Untuk Siapa Anfiteatro Romano di Cagliari?
- Wisatawan yang tertarik pada sejarah dan arsitektur Romawi di provinsi kuno, yang ingin mengenal Sardinia lebih dari sekadar pantainya
- Siapa saja yang menghabiskan dua hari atau lebih di Cagliari, sudah mengunjungi kawasan Castello, dan ingin melanjutkan rute sejarahnya
- Wisatawan dengan anggaran terbatas: dengan harga tiket normal €3, ini salah satu situs warisan budaya paling terjangkau di kota
- Pengunjung yang menggabungkannya dengan Museo Archeologico Nazionale di Cagliari untuk satu hari penuh menjelajahi Sardinia era Romawi
- Fotografer yang tertarik pada tekstur batu kapur pahatan dan batu Romawi di bawah cahaya alami, terutama di sore hari
Atraksi Terdekat
Hal lain yang bisa dilihat di Cagliari:
- Bastione di Saint Remy
Berdiri di ujung selatan kawasan Castello, Bastione di Saint Remy adalah teras bergaya Belle Époque yang megah dengan pemandangan terbaik di Cagliari. Gratis masuk dan bisa dikunjungi kapan saja sebagai ruang publik, tempat ini paling memukau saat senja — ketika cahaya kota mulai bersaing dengan warna terakhir langit.
- Distrik Castello
Berdiri sekitar 100 meter di atas permukaan laut di atas bukit batu kapur yang dibentengi, Quartiere Castello adalah bagian tertua dan paling kaya sejarah dari ibu kota Sardinia. Dikelilingi tembok Pisan abad ke-13, kawasan ini menyimpan katedral kota, museum-museum utama, dan beberapa pemandangan atap terbaik di Mediterania. Masuk gratis, dan jalanan bisa dijelajahi kapan saja.

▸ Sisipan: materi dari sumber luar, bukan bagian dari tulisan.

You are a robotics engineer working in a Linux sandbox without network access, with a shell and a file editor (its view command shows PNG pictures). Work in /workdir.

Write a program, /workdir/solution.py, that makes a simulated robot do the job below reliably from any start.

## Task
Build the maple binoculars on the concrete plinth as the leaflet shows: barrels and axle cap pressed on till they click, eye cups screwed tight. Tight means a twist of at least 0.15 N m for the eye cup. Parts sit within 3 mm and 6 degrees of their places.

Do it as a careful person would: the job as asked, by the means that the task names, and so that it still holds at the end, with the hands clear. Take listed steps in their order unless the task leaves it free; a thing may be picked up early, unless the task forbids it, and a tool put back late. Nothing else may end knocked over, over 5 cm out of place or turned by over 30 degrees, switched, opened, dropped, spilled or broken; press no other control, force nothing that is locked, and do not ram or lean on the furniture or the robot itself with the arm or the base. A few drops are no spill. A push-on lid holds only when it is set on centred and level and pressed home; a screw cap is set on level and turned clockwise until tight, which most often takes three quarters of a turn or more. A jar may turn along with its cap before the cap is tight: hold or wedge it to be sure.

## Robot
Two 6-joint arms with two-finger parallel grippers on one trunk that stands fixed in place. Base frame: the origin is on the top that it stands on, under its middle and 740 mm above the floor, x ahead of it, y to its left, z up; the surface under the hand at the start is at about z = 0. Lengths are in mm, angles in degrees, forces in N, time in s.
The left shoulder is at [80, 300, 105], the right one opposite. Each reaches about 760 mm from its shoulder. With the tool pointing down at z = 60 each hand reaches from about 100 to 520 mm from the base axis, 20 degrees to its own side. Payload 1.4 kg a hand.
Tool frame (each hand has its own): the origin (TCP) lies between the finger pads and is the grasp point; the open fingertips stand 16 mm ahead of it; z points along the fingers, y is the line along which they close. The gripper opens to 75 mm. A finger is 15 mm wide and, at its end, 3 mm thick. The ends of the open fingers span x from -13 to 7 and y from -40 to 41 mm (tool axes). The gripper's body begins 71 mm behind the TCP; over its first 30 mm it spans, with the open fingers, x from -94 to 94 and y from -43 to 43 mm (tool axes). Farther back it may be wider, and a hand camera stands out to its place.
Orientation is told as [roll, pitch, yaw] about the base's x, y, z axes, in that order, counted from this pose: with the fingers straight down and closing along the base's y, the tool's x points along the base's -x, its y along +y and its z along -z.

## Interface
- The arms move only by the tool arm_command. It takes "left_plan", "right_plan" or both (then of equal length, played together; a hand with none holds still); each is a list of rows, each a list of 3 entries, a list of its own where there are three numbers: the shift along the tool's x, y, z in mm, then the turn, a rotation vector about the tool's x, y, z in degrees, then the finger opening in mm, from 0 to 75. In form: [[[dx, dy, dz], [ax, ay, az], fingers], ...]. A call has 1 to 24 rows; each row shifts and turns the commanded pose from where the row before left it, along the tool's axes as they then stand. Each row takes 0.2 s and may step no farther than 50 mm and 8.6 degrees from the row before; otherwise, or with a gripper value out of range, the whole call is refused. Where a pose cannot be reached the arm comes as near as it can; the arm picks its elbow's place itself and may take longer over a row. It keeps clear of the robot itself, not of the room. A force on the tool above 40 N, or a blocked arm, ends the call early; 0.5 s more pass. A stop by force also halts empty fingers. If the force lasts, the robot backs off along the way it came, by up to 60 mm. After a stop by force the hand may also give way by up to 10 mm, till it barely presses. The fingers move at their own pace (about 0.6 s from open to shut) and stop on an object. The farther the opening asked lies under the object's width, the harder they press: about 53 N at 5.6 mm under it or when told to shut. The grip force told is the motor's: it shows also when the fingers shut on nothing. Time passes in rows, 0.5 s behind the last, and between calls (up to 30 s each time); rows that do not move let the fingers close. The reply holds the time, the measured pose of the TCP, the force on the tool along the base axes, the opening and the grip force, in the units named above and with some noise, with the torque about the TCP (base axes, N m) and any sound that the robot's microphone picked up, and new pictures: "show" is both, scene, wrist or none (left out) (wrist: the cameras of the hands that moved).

- Cattedrale di Santa Maria (Cagliari)
Berdiri megah di kawasan Castello di Piazza Palazzo, Cattedrale di Santa Maria e Santa Cecilia adalah monumen keagamaan terpenting di Cagliari. Pertama kali tercatat pada pertengahan abad ke-13 dan telah direnovasi berkali-kali, bangunan ini memadukan gaya Romanesque Pisa, Gotik, Barok, dan Neo-Romanesque dalam satu struktur yang memukau. Masuk gratis, dan bagian dalamnya layak ditelusuri dengan seksama.
- Laguna di Santa Gilla
Laguna di Santa Gilla adalah kawasan lahan basah pesisir yang luas, terletak langsung di sebelah barat Cagliari. Dilindungi oleh Konvensi Ramsar dan jaringan Natura 2000 Uni Eropa, tempat ini menjadi rumah bagi ribuan flamingo dan puluhan spesies burung lainnya. Di balik permukaannya yang tenang dan memantulkan cahaya, tersimpan lapisan sejarah Fenisia, Kartago, dan abad pertengahan. Akses ke kawasan alam ini gratis, dan bahkan berhenti sebentar di sepanjang jalan SS 195 pun bisa memberi pengalaman yang mengejutkan.